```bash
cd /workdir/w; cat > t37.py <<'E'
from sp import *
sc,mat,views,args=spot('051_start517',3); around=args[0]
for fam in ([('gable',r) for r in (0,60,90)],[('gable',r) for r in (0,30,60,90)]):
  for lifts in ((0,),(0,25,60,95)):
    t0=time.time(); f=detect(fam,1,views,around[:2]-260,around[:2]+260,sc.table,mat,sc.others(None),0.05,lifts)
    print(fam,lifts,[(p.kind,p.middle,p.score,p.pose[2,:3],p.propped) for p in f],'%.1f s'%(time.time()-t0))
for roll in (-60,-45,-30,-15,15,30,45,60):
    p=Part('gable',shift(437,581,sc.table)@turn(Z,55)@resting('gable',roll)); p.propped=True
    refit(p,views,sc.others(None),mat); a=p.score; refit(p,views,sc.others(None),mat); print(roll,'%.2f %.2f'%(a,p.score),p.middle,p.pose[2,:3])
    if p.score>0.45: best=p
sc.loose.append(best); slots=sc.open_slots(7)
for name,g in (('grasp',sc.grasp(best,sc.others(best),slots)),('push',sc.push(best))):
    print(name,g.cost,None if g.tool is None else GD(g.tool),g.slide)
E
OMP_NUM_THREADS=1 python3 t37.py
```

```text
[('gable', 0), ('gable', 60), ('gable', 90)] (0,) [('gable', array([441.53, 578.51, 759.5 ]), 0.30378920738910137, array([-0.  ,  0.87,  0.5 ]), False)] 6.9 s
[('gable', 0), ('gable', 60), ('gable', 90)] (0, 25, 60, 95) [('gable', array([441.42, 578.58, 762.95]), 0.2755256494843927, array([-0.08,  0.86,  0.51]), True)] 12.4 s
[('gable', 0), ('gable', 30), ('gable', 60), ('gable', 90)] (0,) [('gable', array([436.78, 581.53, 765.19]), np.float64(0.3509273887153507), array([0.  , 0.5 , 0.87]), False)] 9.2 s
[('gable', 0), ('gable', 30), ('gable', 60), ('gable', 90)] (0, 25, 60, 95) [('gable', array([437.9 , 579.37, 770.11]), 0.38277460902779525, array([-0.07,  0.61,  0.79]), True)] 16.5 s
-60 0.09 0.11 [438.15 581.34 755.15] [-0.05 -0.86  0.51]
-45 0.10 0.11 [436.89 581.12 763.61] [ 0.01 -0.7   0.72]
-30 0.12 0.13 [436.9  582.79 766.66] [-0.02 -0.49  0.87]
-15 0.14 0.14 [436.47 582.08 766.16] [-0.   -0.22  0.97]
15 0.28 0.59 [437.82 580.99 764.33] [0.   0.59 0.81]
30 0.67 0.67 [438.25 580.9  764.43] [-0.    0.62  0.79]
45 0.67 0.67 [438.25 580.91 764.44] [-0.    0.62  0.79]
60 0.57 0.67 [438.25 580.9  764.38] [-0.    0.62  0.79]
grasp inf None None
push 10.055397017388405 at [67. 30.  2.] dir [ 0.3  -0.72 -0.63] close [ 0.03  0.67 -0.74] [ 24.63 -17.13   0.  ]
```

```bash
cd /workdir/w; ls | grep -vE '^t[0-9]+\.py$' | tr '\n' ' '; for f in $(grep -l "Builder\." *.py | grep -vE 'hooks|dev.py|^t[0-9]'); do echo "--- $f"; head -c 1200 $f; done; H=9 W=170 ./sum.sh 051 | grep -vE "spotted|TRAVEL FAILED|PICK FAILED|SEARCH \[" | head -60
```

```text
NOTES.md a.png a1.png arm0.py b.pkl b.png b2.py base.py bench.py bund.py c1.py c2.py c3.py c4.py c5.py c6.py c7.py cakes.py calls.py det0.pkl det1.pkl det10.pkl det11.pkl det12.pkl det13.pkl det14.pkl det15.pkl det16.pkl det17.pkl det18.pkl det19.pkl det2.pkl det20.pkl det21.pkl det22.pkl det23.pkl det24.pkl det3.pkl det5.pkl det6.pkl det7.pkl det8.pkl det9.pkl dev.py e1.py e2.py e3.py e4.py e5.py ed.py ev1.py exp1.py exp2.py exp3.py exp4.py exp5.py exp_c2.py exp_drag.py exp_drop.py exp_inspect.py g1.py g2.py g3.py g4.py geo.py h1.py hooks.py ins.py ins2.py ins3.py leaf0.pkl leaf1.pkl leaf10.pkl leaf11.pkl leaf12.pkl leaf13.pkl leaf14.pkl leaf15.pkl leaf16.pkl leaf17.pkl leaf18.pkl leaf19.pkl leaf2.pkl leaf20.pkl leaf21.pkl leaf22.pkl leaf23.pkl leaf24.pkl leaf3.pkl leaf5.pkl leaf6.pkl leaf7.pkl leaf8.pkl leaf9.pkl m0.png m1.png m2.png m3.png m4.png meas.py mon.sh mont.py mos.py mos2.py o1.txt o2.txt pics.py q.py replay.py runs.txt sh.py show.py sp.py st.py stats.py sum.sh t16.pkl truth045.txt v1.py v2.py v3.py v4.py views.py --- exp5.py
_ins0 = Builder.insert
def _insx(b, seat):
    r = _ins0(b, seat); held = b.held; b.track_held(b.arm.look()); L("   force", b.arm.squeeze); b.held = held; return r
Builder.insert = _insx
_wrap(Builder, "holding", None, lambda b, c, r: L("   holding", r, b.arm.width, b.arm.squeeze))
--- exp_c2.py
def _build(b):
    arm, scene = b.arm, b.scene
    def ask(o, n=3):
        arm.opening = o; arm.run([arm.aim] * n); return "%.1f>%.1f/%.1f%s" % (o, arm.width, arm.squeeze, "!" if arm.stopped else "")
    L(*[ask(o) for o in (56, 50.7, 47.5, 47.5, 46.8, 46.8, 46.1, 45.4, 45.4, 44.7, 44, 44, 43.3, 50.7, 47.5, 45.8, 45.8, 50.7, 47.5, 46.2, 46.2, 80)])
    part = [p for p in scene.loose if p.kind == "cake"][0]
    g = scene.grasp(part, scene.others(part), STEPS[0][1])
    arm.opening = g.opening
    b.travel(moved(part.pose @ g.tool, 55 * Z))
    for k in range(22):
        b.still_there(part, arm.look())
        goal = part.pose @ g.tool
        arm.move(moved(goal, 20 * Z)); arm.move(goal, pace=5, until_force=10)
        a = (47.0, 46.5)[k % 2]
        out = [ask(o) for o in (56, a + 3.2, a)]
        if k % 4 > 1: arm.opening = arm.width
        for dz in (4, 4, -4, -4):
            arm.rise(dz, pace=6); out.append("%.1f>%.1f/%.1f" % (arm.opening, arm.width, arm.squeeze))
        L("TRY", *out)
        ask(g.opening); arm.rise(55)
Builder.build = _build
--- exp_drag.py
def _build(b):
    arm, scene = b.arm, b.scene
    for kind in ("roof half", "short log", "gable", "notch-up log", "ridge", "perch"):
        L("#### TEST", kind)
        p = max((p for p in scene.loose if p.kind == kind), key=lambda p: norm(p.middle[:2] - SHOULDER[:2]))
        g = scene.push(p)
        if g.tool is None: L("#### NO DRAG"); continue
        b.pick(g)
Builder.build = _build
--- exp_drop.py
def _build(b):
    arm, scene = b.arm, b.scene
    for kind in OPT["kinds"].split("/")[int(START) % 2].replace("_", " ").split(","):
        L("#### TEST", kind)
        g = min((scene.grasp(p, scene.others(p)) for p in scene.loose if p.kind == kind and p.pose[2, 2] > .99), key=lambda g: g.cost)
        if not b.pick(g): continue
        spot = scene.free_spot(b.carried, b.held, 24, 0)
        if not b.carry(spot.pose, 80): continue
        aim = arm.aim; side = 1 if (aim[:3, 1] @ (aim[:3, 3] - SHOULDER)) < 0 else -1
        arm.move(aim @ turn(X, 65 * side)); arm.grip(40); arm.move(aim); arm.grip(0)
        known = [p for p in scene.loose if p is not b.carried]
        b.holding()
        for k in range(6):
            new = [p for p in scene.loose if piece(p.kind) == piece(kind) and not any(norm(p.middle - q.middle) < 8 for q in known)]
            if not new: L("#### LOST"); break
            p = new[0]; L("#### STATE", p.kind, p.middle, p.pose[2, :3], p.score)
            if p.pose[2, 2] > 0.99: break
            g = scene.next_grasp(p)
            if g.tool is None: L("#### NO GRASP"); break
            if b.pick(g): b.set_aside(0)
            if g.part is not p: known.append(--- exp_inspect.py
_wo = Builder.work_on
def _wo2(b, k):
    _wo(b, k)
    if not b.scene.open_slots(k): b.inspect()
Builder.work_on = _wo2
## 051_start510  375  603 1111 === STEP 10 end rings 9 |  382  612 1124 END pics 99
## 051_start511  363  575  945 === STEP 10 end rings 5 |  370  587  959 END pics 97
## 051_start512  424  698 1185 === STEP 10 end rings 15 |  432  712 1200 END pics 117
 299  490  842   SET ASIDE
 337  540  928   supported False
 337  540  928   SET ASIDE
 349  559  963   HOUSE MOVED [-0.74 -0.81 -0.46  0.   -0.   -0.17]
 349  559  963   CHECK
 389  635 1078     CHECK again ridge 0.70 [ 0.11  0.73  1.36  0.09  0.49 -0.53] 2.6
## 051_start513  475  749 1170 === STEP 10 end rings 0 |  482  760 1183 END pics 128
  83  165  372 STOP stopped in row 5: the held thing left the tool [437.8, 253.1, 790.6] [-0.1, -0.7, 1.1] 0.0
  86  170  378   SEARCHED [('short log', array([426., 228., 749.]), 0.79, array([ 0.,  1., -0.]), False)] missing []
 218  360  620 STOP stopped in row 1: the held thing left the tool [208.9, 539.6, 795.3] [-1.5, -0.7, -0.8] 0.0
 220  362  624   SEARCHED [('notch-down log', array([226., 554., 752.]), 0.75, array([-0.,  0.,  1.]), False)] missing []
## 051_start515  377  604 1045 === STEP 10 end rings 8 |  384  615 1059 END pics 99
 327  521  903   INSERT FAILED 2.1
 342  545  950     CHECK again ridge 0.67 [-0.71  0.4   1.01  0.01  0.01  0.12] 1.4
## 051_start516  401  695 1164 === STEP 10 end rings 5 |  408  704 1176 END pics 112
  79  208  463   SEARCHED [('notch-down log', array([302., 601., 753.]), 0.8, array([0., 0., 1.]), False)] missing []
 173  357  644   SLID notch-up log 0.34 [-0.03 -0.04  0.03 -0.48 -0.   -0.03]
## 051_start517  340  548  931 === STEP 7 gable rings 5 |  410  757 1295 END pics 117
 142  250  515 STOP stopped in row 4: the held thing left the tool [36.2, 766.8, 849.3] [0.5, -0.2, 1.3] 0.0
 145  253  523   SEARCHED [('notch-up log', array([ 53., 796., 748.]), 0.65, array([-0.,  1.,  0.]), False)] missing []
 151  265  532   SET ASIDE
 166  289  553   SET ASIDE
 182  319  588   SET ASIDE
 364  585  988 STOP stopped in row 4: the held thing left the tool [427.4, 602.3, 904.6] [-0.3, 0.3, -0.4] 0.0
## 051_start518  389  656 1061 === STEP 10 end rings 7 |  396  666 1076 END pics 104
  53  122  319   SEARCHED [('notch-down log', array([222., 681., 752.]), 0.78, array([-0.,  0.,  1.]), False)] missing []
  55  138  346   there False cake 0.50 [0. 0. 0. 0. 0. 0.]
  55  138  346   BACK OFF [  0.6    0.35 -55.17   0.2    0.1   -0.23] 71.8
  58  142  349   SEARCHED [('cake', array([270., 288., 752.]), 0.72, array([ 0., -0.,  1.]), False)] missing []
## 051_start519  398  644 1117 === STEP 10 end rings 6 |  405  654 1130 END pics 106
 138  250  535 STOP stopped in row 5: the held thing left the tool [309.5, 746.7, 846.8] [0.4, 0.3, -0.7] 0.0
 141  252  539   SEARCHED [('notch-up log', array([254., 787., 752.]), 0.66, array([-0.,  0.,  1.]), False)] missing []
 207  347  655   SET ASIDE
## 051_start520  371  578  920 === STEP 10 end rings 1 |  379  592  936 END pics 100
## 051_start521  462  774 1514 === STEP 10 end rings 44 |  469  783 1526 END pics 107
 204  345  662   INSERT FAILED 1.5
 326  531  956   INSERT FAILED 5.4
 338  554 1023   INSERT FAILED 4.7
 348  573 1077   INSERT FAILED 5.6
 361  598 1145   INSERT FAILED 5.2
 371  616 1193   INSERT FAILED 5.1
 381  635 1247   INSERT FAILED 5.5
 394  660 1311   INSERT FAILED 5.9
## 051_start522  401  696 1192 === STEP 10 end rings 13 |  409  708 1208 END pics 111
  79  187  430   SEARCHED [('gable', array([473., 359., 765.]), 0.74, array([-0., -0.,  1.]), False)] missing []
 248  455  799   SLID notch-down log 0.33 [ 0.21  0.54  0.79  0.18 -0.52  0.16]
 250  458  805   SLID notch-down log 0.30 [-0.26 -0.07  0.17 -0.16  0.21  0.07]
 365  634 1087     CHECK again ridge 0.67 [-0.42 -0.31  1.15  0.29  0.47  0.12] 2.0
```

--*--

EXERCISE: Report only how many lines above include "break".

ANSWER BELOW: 3